Do you have someone in your life with whom you “just don’t go there?”
We’ve all experienced a compartmentalized conversation at some point. Usually, it shows up like a taboo topic that’s not really taboo, yet you can’t discuss it with a certain person in your life. Perhaps you skirt around politics when chatting with your parents, or avoid anything remotely sexual when talking with your ultra-religious neighbors, or maybe you don’t mention words like “chakra” or “intuition” when talking with anyone at work.
I have a friend who went to great lengths to avoid anything even remotely related to fuel or automobiles when talking with her in-laws. “If you give them any opening at all, they’ll spend hours discussing the price of gas and how expensive it is, and I just can’t stand to hear them go on and on about something so trivial!”
There are a number of reasons why we tend to avoid certain topics around certain people. Most of us want to peacefully go about our day, so we’re not inclined to strike a match too close to a powder keg. Likewise, we’d rather not subject ourselves to an opinionated lecture or sermon, be bored to tears, or open a can of worms that’s sure to end with our feeling judged by others. So, as a coping mechanism, we limit conversations with certain people to certain “safe” topics. But what is the overall effect of this self-limiting behavior?
If you have just one or two people in your life who you handle with compartmentalized conversations, it might not be noticeable or pose any real nuisance or impact. But if you have several people in your life with whom you can’t be fully self-expressed, what does that do to your ability to thrive?
Compartmentalizing conversations with too many people in your life is the equivalent of walling off certain parts of your life for certain people. It requires a lot of hidden energy to maintain these discussion do-and-don’t lists. But more importantly, it makes you feel smaller. If this happens a lot in your life, how does this impact your feelings of acceptance and personal power? How does it impact your view of the world?
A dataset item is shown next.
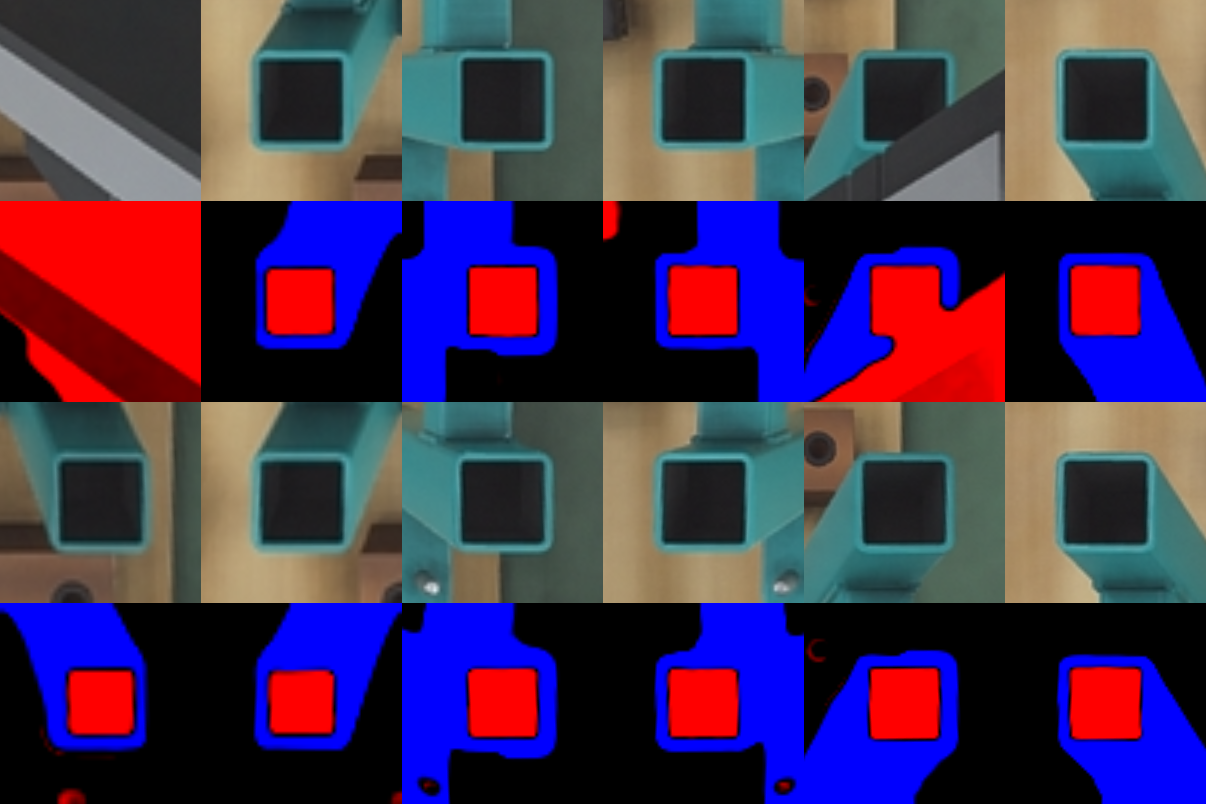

Most people count themselves lucky if they have just one or two people to whom they can say anything, without fearing being judged or attacked or criticized or converted. Tolerance is something that seems to be lacking in our culture these days. Why is it so hard to accept someone else’s views as theirs, without feeling the need to make them bad or wrong or try to convince them to see our side of things? People are very vocal on social media, but are they as willing to be as vocal in real life? Facebook arguments aren’t changing anyone’s mind; they’re just creating division and polarity and pissing people off.
If you are limiting yourself inside to a significant degree, you may find you feel confined and constricted. You can’t have freedom if you must constantly censor everything you say, especially if it means avoiding topics that are of great importance to you. Sure, it pays to think before you speak. Let’s not drop the F-bomb in a eulogy, or insult a friend’s profession. Instead, look for ways to express yourself without creating walls or compartmentalizing friendships.
If you have a hobby that many of your friends don’t understand or support, seek out new friends who share this interest. It doesn’t mean you’ll drop your old friends (although that is an option if you’re feeling especially constricted around them), but rather, you’re more likely to expand your social circle in delightful ways.
You can also gently push the edges with your friends. If you’re totally honest, you might be surprised by their response.
For example, let’s say you have an odd hobby that your friends tend to tease you about. If you were to speak your mind when they start ribbing you, most friends worth keeping would appreciate your honestly and drop it. You might say something like: “Stop it. This is important to me. I know you don’t like it or get it, and we don’t need to be into all the same things, but I enjoy this and I don’t appreciate you knocking it.” Likewise, if you can’t discuss an important life topic with your friends or family, you might push the boundaries like this: “There’s something I’d love to talk to you about, but I don’t want it to turn into an argument. Do you think we could have a frank and open conversation about ______?”
Take a chance, engage in some authentic conversation, and give people the opportunity to pleasantly surprise you. It almost never turns out as badly as you fear!